As TTP militants hunker down in those rugged hills, Hakimullah’s men continue to grab headlines elsewhere, opening up multiple fronts. The bombing of a university in Islamabad prompted the government to close down educational institutions countrywide. Hakimullah understands the power of the media, dexterously exploiting its thirst for news to embed himself into Pakistan’s consciousness. As Sherazi says of his meeting with Hakimullah, “He tried to take the maximum advantage of the presence of TV teams, expressing his views on issues ranging from Afghanistan to TTP’s links with Mullah Omar to Pakistan’s political scene. But he also wanted to present himself as a modern man, as someone who knew a lot about guns and machines. So first, he sought the cameramen’s indulgence while speeding around in an armoured Humvee that his men had captured from the Americans in the Khyber Agency. An hour later, he invited journalists to participate with him in a gun-shooting competition.”

He exploits the media not only to build his persona, but also to propagate his ideas and lure new votaries to his cause. It’s here that India acquires a salience in his rhetoric. Before the army swept into South Waziristan, he said in a video interview, “We are fighting the Pakistan army, police and the frontier corps, because they are following American orders. If they stop following those orders, we will stop fighting them.” He then added, “We want an Islamic state. If we get that, we’ll go to the Indo-Pak border and help fight the Indians.” His statement can’t be dismissed lightly, say observers, pointing to the October 9 blast at the Indian embassy in Kabul, days after the completion of the Kabul-Phul-e-Khumri electric transmission line. The attack on the Indian embassy can be interpreted as an attempt to portray Pakistan’s feeble efforts (at America’s behest, obviously) to curtail India’s growing role in Afghanistan.

If the army neutralises Hakimullah, India too stands to gain. But with Islamabad circumscribing the role of militant groups other than the Lashkar-e-Toiba in Kashmir, their members, disenchanted and unemployed, gravitated towards the Waziristan group. Most of these groups belong to the Punjab province, which dominates the army and the administration. This enables the TTP to organise attacks in the country’s largest province. These Kashmiri militant groups are #the Harkat ul-Jehad ul-Islami (HUJI) led by Maulana Ilyas Kashmiri, the Jaish-e-Mohammed (JeM) led by Maulana Masood Azhar, the Harkat ul-Mujahideen (HuM), led by Pir Syed Salahuddin, and the Jamaat ul-Furqaan (JuF), led by Maulana Abdul Jabbar. This pooling of resources has indeed given Hakimullah a sharp edge.

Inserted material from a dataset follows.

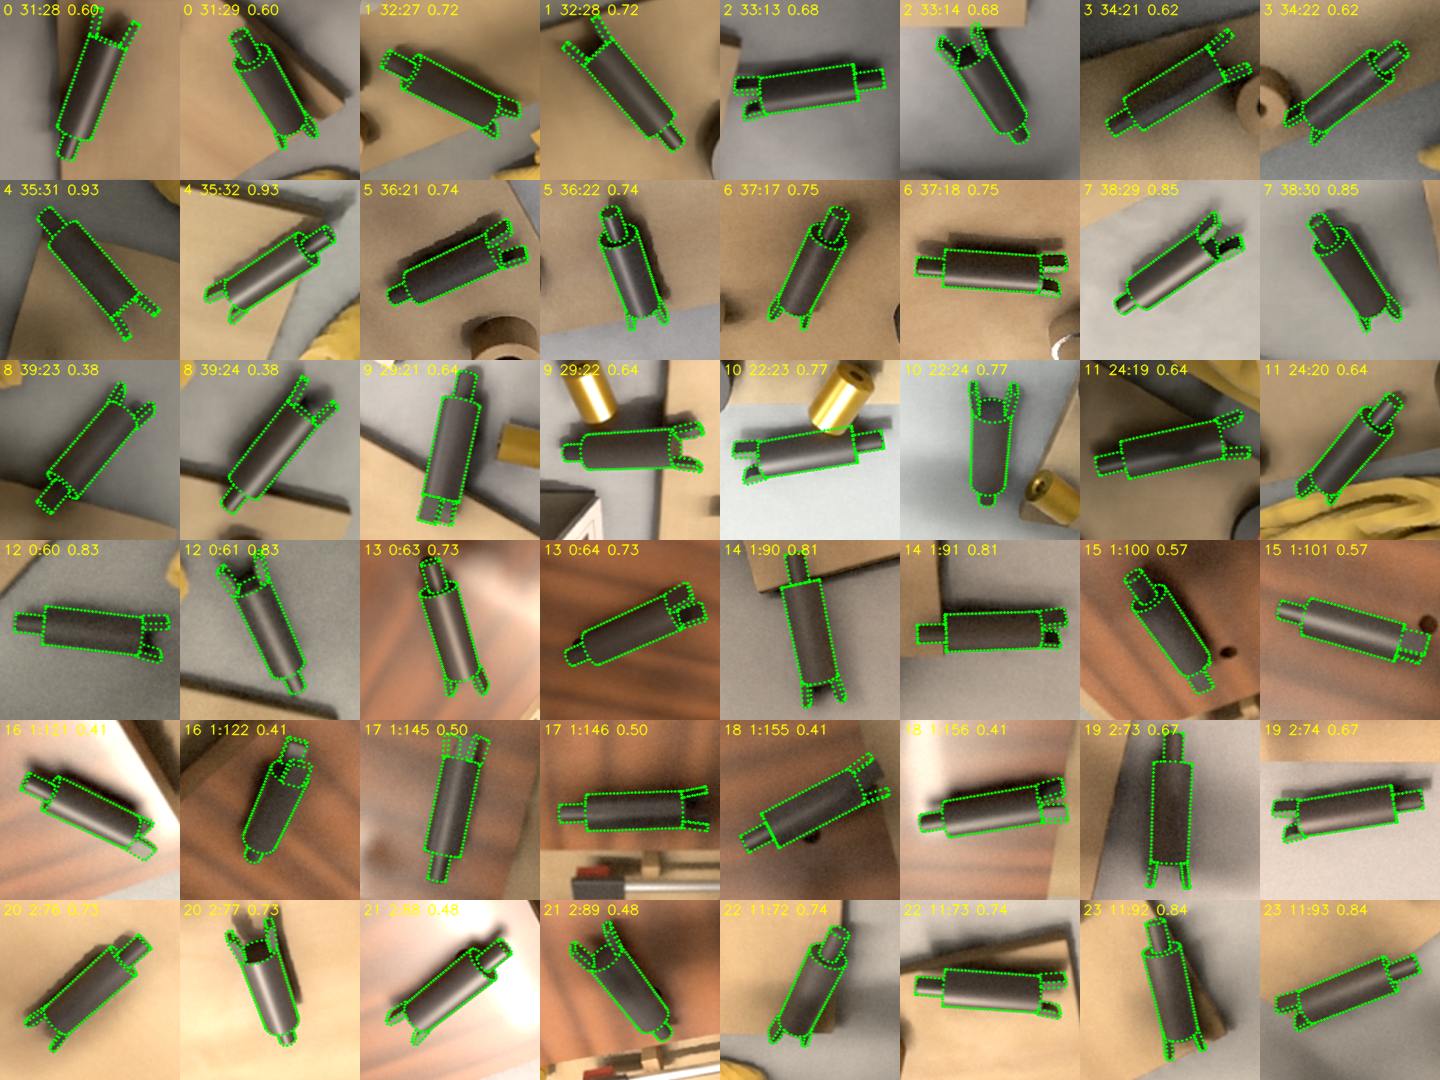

Of course, it isn’t only because of Hakimullah that the TTP has emerged as a formidable outfit. Much of the credit goes to his mentor, Baitullah, who united different outfits operating in FATA. On December 12, 2007, 40 senior Pakistani Taliban leaders, together commanding some 50,000 men, gathered in Peshawar and banded under the banner of TTP. Till then, many of them had carved out their own turfs in FATA, often working at cross-purposes in their resistance to the American-Pak forces. The council elected Baitullah the TTP chief. Hakimullah hadn’t then figured in the troika commanding the umbrella group.

But away from the limelight, Hakimullah was making waves. His most daring act was the capture of 300 Pakistani soldiers in August 2007, compelling the Musharraf regime to release 25 hardcore militants. The success imparted a mythic dimension to his personality, further bolstered by his destruction of 600 nato vehicles at freight terminals on the outskirts of Peshawar. These exploits led Baitullah to elevate Hakimullah from an ordinary commander to the chief operational commander for Khyber, Kurram and Orakzai Agencies. In a way, this was giving de jure legitimacy to Hakimullah who had under his command 8,000 fighters in these three tribal agencies.

Among his other infamous deeds was the imposition of Shariat law and levying of jazia (religious tax) on Hindus and Sikhs living in Orakzai and Khyber, precipitating a mini-exodus. He and his cousin, commander Qari Hussain Mehsud, known as Ustad-e-Fidayeen or teacher of suicide bombers, also hounded Shias in areas under their influence.

Born in the Kotkai village of Sarwaki subdivision, South Waziristan Agency, in 1980 as Jamshed Mehsud, Hakimullah is also known in TTP circles as Zulfiqar Mehsud and Guddu. He went to a Deobandi seminary in Hangu district of the nwfp, but dropped out. A few years later, he joined the jehadis, initially serving Baitullah as a bodyguard and then becoming his trusted driver. His anointment as TTP chief wasn’t without controversy. When Baitullah died in a US drone attack, the TTP leaders met to choose his successor. There were competing claims to inherit Baitullah’s mantle, sparking speculation that Hakimullah had died in a gunbattle between rival camps. Weeks later, the government confirmed the news, only to be embarrassed by his emergence in a press conference. Since then, Pakistan hasn’t known peace.